Крыши над головой не было, пропитание добывалось с трудом, но благодаря помощи родных и близких жизнь постепенно восстанавливалась. Уже в сентябре Бартниковский пошел в школу. "Так для меня закончилась война", — вспоминает он. Но еще долгие годы его охватывал страх, когда он слышал немецкую речь.
История
Касаясь распространяемой в последние годы польскими властями версии о том, что приход Красной армии в республику был не освобождением, а новой оккупацией, ставший после войны офицером Бартниковский указал, что для него события тех лет выглядят иначе. "Польша была частью Варшавского договора, — напоминает он. — Сейчас можно сказать, что Польша по собственному желанию имеет у себя на территории американские войска". По его словам, "точно так же кто-то может сказать, что мы оккупированы". "Тогда оккупации не было", — убежден Бартниковский.
"У нас была своя власть, которая в некоторых политических вопросах находилась в зависимости, потому что был Варшавский договор. Так же и сейчас Польша должна подчиняться некоторым решениям НАТО", — поясняет Бартниковский. "История искажается в зависимости от политических взглядов", — считает он.
Развернутую в Польше в последние годы кампанию по сносу памятников Красной армии Бартниковский назвал позором. "Ведь их [красноармейцев] здесь в Польше погибло 600 тысяч".
Я считаю, что друзей нужно искать рядом, а не за океаном. У нас должны быть как можно более хорошие отношения с соседями на востоке и западе, вне зависимости от тех страшных событий, которые были в прошлом. Я тепло отношусь к россиянам и хотел бы, чтобы между нашими странами были хорошие отношения
"Политика — одно, а отношения между людьми — совсем другое", — говорит он.
Прошлое и будущее
Сейчас Бартниковский часто ездит в Германию, где встречается с молодежью и рассказывает им историю своего детства. Ненависти к немцам он уже не испытывает и давно перестал вздрагивать при звуках немецкой речи. "Самое плохое человеческое чувство — ненависть, враждебное отношение к людям и целым народам за то, что когда-то происходило в истории", — считает он.
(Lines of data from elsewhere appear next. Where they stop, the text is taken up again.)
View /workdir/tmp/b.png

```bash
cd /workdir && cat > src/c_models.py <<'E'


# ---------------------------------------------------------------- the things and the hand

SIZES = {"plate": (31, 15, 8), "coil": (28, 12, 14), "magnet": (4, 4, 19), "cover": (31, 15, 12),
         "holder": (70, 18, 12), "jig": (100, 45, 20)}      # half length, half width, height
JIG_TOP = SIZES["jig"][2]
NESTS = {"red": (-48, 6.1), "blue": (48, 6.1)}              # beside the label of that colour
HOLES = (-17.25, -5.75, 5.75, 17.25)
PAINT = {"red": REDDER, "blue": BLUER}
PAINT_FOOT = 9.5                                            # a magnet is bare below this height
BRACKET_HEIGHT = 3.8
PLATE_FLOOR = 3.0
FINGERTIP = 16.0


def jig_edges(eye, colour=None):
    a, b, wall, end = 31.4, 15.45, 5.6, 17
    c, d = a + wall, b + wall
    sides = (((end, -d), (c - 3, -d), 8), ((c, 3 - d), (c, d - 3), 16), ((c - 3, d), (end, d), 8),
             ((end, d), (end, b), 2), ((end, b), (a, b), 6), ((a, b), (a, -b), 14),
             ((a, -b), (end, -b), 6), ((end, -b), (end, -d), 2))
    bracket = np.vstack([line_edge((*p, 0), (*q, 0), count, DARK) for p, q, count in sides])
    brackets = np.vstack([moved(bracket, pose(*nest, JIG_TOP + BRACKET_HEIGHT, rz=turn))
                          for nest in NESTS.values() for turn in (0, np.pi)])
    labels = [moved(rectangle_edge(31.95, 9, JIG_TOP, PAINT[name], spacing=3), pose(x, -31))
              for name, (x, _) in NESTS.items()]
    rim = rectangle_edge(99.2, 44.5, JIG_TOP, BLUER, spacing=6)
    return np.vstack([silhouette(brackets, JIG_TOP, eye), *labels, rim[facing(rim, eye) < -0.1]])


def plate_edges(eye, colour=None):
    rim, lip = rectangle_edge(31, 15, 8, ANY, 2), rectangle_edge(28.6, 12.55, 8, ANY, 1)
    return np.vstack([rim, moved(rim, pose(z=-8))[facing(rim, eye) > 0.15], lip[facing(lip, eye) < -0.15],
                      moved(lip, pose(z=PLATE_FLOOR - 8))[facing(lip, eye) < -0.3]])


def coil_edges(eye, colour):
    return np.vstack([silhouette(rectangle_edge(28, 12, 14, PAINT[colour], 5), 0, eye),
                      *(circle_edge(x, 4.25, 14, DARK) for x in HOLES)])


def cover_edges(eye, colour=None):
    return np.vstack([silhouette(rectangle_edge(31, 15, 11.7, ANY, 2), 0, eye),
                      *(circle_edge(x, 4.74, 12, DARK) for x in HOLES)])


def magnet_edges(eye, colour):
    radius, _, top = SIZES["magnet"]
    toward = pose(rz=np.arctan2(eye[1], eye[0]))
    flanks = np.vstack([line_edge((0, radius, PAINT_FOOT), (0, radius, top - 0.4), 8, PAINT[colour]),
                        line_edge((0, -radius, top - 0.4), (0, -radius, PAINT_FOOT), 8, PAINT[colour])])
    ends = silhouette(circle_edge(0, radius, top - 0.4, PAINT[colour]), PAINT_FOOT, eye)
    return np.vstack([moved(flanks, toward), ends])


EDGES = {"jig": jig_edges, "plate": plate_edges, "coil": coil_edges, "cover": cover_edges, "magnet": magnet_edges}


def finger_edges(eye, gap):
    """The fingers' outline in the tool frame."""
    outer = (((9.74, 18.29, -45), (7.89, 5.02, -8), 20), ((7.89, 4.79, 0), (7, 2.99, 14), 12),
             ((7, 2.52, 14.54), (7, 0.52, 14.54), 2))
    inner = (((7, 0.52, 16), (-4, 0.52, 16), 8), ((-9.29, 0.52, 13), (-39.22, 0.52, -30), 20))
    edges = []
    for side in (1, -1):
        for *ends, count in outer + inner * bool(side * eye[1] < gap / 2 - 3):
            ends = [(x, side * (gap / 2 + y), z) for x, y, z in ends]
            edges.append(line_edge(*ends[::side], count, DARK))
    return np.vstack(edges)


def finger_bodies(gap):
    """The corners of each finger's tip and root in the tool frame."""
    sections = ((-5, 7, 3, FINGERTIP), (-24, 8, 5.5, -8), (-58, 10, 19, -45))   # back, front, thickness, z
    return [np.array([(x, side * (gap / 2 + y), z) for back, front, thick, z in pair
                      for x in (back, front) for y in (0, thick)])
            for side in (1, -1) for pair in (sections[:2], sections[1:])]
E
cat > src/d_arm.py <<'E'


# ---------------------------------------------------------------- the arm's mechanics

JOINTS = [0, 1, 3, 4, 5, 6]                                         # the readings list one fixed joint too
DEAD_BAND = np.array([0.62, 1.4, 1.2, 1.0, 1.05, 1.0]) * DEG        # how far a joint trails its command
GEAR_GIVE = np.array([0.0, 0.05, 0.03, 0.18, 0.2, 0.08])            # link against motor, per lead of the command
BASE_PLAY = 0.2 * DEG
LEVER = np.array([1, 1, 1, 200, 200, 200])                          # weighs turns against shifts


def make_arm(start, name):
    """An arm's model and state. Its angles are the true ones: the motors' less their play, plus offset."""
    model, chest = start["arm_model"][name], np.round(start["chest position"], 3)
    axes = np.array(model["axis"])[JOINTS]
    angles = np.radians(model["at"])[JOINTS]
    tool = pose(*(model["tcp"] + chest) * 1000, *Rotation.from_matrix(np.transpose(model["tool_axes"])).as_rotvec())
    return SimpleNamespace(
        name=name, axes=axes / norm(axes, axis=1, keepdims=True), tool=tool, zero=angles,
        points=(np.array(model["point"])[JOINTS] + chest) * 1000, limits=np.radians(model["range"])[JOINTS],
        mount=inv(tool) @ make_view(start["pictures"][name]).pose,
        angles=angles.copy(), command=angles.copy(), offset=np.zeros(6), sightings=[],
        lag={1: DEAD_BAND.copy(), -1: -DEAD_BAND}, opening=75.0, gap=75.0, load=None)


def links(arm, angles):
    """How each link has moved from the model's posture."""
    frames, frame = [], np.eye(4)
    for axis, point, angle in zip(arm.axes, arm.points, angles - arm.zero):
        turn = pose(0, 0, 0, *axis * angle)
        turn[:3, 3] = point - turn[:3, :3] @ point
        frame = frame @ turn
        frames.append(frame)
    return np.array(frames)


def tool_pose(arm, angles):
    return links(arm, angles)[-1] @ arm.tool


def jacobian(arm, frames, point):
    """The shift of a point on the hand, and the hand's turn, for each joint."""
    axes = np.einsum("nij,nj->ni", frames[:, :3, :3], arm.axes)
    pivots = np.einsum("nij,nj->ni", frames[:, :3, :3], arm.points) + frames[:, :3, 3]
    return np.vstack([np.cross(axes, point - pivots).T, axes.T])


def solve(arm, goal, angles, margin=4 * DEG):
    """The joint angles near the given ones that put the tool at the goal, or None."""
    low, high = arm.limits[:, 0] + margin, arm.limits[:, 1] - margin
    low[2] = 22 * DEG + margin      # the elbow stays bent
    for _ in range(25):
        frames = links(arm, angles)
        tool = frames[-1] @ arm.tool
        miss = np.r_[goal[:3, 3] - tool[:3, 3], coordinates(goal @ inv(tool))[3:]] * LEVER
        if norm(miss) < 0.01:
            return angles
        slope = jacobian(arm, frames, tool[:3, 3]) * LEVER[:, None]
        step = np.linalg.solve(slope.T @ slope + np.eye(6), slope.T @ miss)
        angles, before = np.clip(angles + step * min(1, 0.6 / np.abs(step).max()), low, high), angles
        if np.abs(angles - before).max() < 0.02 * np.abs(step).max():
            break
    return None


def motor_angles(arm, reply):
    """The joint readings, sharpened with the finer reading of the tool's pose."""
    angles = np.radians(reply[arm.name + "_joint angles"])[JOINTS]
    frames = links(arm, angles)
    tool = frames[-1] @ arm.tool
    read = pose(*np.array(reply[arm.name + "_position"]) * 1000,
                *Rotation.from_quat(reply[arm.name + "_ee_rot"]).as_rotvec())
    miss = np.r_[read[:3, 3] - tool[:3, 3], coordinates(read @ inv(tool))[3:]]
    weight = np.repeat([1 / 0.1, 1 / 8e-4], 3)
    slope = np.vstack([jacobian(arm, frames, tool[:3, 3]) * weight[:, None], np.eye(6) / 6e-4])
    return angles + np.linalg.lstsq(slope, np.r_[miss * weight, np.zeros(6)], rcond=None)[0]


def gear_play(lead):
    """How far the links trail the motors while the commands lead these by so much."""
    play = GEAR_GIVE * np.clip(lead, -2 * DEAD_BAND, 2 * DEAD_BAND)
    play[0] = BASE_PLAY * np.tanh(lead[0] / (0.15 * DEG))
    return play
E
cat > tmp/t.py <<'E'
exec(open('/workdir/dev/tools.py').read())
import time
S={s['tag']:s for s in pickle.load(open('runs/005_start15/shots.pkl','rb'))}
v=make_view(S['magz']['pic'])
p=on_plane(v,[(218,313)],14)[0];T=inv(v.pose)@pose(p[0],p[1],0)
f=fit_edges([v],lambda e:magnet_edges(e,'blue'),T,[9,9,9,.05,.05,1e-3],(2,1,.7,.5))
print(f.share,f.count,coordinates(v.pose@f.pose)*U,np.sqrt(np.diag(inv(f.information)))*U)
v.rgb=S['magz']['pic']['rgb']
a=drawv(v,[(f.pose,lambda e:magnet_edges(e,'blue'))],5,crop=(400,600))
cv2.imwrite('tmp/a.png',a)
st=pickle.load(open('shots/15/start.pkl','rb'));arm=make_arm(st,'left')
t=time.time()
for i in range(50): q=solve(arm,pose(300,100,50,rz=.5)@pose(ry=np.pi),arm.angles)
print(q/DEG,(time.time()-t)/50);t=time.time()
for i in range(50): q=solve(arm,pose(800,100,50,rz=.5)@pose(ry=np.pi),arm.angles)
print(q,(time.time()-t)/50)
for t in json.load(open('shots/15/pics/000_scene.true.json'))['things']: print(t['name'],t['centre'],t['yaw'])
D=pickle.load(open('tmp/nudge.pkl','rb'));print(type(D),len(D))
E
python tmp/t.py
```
"Важно жить в мире и дружбе, чтобы никакие войны уже не происходили", — уверен Бартниковский. Вместе с тем, по его словам, война уже не кажется ему самым страшным, с чем может столкнуться человечество. "Если почитать о том, что происходит с климатом, становится ясно, что мы сами доведем до трагедии. Возможно, через какие-то 200 лет человечество само себя уничтожит", — говорит он.